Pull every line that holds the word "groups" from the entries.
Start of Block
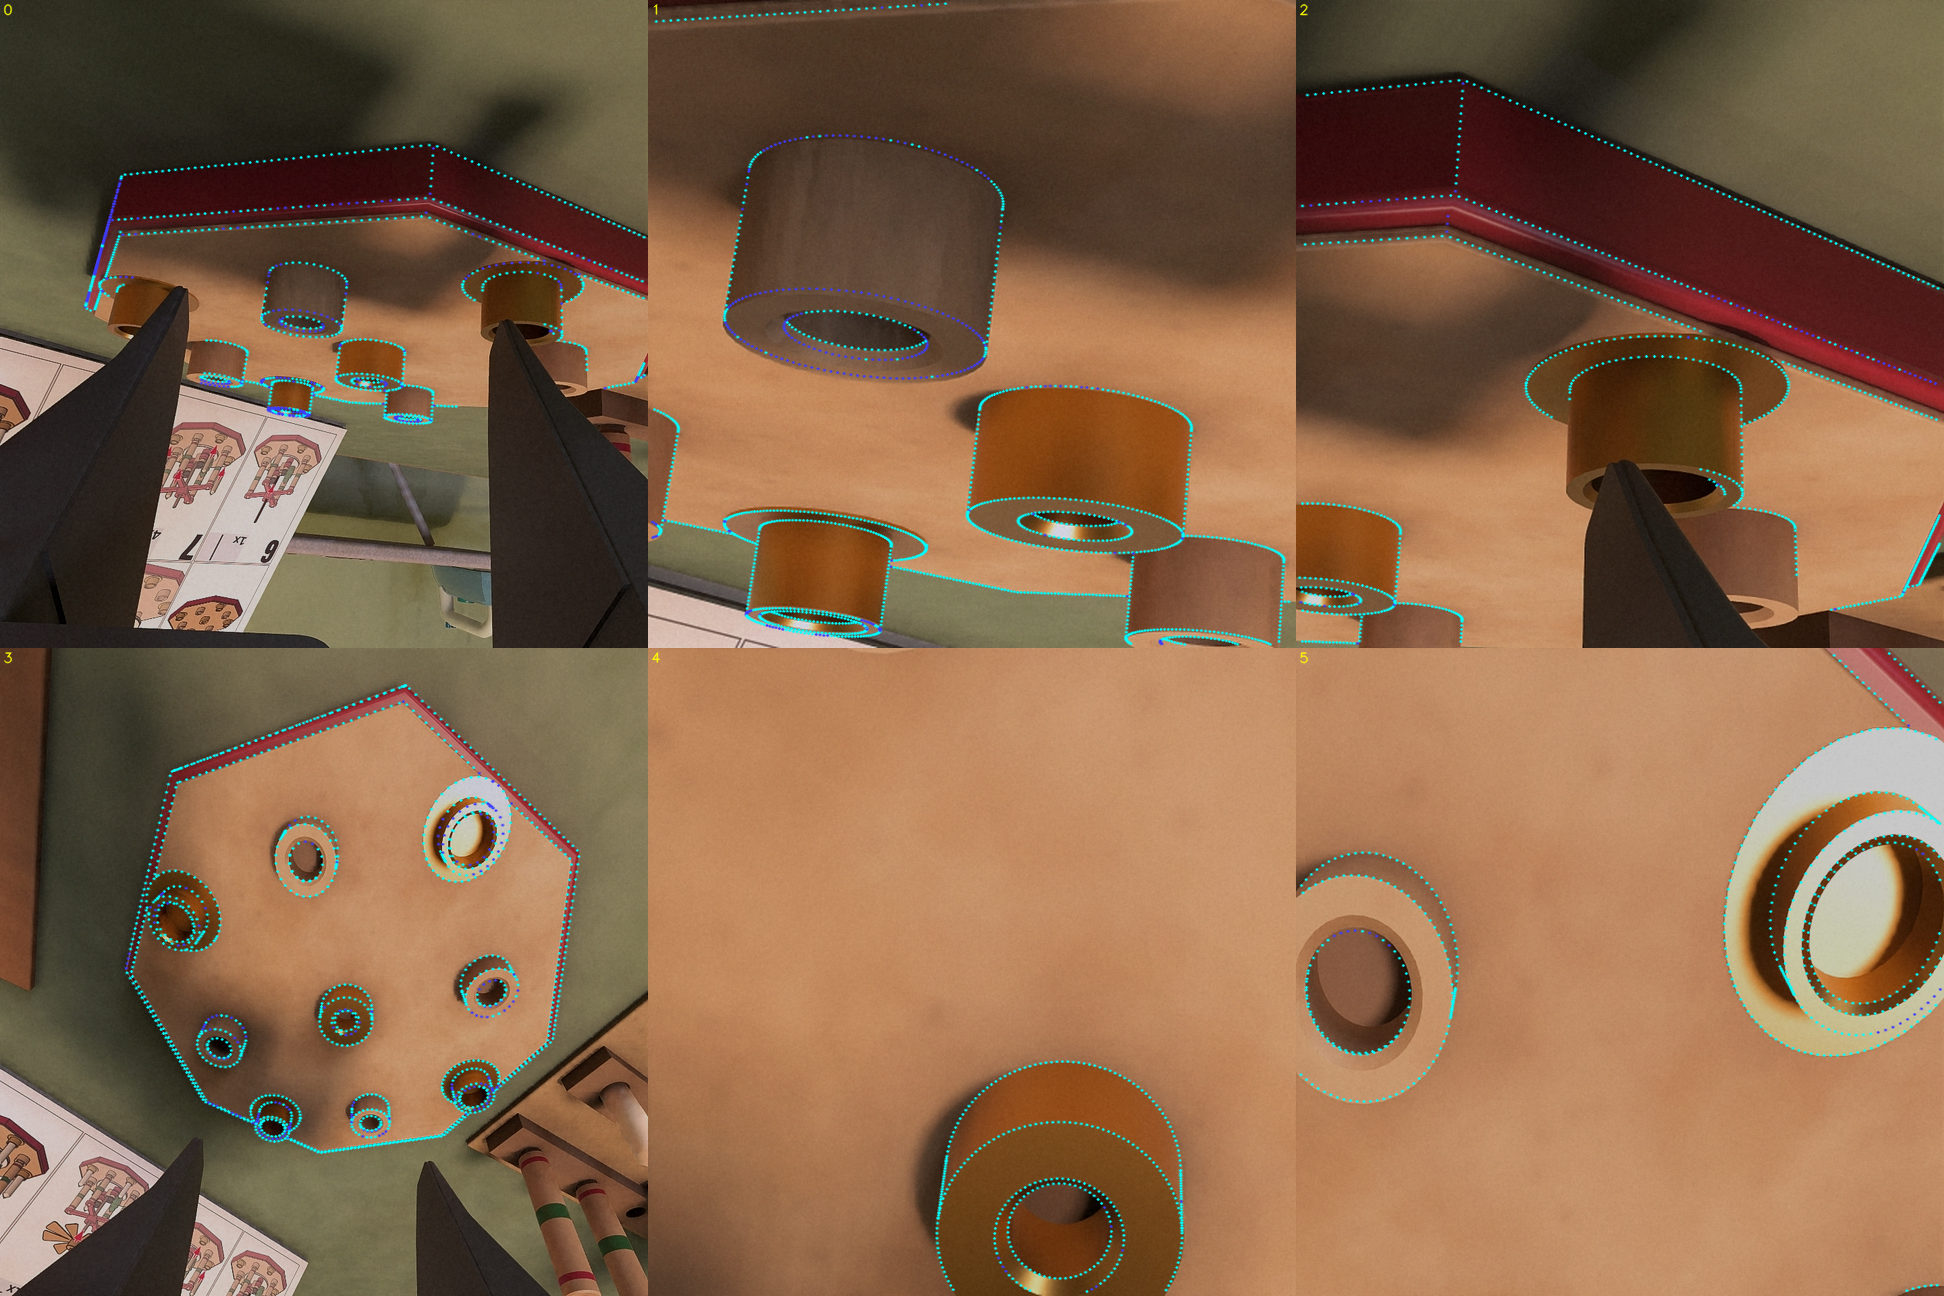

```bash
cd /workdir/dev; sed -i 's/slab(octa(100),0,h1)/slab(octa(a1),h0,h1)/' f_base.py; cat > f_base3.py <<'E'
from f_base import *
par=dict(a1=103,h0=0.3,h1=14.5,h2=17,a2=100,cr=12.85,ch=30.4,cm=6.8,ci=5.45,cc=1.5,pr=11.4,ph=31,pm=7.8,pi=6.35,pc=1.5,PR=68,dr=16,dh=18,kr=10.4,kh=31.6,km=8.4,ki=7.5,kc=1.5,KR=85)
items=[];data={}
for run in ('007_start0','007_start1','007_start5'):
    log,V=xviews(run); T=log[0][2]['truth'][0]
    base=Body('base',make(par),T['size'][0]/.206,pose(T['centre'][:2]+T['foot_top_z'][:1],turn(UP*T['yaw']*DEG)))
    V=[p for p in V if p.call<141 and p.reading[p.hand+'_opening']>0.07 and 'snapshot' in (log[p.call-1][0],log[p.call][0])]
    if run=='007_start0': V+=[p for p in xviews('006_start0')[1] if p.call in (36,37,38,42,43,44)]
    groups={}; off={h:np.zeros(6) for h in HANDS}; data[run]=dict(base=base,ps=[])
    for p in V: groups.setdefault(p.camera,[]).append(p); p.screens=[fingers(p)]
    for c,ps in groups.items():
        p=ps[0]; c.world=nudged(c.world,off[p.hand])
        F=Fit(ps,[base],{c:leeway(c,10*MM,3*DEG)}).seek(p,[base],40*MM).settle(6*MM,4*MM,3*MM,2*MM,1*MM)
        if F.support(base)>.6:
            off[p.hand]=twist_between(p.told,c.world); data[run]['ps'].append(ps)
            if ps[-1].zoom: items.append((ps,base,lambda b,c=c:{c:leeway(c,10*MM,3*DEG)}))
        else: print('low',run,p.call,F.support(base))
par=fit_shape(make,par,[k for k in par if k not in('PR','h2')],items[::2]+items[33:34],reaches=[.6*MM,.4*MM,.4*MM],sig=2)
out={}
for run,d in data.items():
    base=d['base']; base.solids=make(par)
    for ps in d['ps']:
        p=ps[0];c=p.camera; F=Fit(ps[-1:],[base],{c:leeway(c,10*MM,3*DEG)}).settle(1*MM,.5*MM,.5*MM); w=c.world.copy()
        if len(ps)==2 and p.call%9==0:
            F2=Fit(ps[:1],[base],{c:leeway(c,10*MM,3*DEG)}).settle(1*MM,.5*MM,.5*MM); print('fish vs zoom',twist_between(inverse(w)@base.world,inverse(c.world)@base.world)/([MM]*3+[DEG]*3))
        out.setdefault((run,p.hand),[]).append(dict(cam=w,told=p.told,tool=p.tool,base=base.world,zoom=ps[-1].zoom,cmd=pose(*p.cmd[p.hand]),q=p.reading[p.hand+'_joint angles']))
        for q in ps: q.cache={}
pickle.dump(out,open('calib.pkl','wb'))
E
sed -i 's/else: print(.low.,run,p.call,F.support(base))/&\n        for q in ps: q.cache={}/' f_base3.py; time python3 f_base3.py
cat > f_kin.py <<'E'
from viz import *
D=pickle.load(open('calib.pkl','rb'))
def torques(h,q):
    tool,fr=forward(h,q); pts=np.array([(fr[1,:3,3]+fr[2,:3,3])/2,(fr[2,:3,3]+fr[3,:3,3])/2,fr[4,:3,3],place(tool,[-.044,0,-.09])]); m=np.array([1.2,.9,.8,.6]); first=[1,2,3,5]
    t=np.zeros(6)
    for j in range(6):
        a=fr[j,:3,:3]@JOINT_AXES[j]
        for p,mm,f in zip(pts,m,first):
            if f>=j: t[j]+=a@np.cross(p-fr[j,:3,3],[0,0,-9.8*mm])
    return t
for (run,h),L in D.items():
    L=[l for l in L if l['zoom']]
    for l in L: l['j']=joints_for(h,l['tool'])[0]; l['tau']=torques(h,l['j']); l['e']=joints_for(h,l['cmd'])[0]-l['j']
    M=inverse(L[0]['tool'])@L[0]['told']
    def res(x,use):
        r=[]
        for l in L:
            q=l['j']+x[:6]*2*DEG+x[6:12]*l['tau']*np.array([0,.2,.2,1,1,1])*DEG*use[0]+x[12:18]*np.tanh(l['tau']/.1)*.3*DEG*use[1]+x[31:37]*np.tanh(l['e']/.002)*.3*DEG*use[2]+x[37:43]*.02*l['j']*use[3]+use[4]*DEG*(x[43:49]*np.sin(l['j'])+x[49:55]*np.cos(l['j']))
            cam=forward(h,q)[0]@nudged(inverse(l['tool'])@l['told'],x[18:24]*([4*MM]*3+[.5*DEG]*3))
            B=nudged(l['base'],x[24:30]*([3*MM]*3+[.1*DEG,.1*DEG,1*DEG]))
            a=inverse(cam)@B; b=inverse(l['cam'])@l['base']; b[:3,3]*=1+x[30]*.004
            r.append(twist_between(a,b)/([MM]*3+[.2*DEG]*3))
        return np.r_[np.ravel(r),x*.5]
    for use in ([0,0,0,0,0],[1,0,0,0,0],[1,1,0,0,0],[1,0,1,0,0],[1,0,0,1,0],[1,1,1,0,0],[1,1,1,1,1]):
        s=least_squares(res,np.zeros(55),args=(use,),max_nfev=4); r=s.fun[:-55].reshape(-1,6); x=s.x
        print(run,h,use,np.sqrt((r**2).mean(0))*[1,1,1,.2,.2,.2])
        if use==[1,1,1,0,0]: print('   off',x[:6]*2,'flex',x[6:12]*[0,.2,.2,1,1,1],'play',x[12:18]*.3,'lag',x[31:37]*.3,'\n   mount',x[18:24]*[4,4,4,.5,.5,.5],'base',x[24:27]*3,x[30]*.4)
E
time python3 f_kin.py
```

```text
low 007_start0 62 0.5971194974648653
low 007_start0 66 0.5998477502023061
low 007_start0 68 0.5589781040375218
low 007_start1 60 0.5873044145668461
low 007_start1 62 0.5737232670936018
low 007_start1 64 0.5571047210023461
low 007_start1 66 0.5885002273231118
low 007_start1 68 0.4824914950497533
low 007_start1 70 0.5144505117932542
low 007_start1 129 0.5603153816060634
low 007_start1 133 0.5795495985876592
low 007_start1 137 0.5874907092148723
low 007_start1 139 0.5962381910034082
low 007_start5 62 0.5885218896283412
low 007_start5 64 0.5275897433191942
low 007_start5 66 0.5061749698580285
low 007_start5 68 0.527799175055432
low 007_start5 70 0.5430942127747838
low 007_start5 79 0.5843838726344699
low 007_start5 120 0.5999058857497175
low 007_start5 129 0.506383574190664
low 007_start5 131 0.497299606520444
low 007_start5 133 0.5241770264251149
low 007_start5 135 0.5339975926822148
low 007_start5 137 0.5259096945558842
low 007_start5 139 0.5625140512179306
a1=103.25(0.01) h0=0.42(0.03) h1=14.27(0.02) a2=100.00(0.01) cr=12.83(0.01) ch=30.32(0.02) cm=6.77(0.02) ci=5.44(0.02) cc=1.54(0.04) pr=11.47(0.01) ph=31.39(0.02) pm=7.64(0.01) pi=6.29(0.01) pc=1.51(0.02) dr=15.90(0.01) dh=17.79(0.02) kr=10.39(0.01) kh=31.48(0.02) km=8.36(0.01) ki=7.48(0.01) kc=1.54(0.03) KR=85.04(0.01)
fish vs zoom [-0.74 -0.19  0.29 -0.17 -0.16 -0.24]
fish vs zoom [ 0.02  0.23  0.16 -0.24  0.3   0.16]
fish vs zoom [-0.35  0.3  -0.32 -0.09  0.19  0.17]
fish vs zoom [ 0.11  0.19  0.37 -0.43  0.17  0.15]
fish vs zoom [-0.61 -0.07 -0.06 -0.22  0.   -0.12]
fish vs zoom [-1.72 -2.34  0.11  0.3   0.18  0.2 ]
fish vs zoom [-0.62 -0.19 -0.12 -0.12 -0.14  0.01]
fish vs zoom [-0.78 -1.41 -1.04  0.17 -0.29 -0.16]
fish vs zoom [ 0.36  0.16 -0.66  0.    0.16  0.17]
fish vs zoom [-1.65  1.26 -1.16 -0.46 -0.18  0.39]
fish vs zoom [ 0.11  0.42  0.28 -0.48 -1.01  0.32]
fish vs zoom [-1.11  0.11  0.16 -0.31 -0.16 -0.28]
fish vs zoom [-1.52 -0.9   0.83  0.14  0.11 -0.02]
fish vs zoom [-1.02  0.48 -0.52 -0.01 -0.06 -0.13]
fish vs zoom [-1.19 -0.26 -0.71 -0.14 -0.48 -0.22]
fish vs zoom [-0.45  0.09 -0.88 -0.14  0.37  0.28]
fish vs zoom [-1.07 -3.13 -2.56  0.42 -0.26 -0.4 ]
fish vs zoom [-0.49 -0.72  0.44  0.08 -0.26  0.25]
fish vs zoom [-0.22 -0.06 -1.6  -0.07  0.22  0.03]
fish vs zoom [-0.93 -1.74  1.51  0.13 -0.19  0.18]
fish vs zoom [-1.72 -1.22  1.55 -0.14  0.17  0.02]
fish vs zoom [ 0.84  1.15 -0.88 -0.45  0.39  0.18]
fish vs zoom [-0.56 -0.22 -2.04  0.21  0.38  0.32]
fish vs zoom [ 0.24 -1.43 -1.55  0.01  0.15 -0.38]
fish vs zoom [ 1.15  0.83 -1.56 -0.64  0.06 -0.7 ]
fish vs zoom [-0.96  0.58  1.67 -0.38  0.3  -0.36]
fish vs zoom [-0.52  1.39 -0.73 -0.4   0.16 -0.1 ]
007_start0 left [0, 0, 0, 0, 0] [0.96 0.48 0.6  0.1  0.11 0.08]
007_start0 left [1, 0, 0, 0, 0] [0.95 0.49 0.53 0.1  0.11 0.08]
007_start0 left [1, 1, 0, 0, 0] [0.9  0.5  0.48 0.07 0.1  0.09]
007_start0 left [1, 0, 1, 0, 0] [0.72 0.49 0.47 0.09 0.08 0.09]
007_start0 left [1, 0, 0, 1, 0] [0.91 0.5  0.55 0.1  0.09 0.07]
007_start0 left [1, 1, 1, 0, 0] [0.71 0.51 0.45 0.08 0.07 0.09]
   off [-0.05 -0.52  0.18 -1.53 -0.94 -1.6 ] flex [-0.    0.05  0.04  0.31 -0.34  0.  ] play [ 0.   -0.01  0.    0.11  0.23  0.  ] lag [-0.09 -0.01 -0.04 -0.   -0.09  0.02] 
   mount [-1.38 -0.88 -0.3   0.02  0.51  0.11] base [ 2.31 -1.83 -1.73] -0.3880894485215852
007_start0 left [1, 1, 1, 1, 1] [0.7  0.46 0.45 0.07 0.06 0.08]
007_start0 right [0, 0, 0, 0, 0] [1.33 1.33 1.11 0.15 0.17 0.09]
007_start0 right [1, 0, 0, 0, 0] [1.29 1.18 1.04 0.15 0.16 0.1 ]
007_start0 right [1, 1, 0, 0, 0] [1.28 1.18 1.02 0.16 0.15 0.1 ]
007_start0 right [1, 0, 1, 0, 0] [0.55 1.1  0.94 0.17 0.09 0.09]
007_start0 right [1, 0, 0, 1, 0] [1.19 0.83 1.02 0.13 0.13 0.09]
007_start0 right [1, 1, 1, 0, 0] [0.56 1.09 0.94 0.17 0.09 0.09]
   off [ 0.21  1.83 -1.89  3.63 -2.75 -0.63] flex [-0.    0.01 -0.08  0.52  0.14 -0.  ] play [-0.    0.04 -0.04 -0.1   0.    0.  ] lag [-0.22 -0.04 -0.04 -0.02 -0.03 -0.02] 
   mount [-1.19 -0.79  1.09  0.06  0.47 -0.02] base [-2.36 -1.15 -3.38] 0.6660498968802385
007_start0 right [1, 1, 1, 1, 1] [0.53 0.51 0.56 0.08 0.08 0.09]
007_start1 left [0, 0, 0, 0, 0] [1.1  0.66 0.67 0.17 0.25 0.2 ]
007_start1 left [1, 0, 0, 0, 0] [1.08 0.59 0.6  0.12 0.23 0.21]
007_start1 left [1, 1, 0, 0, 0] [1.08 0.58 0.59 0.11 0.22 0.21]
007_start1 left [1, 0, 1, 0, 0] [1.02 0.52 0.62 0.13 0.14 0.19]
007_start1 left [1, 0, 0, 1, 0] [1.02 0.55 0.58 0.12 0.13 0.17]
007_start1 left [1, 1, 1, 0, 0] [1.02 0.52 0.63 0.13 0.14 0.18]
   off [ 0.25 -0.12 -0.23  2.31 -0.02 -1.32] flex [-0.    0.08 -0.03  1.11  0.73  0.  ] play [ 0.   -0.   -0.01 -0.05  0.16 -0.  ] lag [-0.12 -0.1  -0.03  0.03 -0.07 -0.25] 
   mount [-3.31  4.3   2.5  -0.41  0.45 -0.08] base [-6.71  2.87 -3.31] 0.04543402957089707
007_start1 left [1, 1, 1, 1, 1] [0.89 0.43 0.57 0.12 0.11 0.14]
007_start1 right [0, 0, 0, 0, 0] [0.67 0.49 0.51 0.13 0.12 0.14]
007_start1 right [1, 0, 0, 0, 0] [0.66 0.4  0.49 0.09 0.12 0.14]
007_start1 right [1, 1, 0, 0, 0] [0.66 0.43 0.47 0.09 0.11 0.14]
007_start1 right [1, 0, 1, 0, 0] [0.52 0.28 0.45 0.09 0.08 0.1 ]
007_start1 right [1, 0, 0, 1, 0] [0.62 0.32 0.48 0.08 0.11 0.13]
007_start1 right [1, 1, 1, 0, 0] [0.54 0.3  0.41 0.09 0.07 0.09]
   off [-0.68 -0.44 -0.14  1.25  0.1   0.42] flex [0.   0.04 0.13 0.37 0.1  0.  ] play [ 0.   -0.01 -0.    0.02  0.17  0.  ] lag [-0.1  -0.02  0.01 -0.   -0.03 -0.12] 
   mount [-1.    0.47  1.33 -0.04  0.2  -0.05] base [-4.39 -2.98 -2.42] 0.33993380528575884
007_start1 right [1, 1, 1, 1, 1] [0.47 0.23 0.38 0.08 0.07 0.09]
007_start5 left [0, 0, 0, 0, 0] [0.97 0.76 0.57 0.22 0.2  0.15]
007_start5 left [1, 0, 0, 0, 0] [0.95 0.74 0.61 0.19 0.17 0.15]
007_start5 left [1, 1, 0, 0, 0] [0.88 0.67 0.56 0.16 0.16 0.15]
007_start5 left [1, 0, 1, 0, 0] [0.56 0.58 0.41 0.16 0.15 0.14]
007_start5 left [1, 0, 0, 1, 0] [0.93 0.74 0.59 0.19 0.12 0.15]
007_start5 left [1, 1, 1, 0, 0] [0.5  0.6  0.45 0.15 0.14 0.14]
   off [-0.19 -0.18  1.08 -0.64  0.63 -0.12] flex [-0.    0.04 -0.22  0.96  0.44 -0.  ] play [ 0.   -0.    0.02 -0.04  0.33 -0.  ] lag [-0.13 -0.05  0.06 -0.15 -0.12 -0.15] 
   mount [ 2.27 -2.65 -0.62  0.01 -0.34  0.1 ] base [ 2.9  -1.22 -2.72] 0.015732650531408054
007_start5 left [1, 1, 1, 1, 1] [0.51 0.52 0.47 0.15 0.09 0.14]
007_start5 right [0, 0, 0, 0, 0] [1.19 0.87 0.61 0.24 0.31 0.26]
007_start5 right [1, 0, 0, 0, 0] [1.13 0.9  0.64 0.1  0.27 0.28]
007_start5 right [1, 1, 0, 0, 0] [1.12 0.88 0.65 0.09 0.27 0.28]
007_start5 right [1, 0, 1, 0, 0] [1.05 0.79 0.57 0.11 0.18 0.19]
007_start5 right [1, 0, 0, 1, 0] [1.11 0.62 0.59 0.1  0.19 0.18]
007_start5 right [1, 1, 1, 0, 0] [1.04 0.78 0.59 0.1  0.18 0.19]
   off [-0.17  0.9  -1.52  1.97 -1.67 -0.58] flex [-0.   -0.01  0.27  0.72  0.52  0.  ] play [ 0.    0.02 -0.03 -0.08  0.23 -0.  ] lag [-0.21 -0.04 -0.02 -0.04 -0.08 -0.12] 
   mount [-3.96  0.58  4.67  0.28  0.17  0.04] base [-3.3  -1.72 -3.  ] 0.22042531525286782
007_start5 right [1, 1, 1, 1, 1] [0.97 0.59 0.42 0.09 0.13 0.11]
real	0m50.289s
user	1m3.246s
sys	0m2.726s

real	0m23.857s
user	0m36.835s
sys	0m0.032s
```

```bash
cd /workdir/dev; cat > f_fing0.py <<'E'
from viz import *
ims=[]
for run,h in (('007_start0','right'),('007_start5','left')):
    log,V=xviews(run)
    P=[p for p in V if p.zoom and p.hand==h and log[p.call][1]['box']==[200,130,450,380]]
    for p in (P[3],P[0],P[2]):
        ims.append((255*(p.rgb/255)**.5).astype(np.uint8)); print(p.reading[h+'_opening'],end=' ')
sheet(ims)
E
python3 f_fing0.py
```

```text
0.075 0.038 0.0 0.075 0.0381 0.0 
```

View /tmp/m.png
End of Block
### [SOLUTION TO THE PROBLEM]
    groups={}; off={h:np.zeros(6) for h in HANDS}; data[run]=dict(base=base,ps=[])
    for p in V: groups.setdefault(p.camera,[]).append(p); p.screens=[fingers(p)]
    for c,ps in groups.items():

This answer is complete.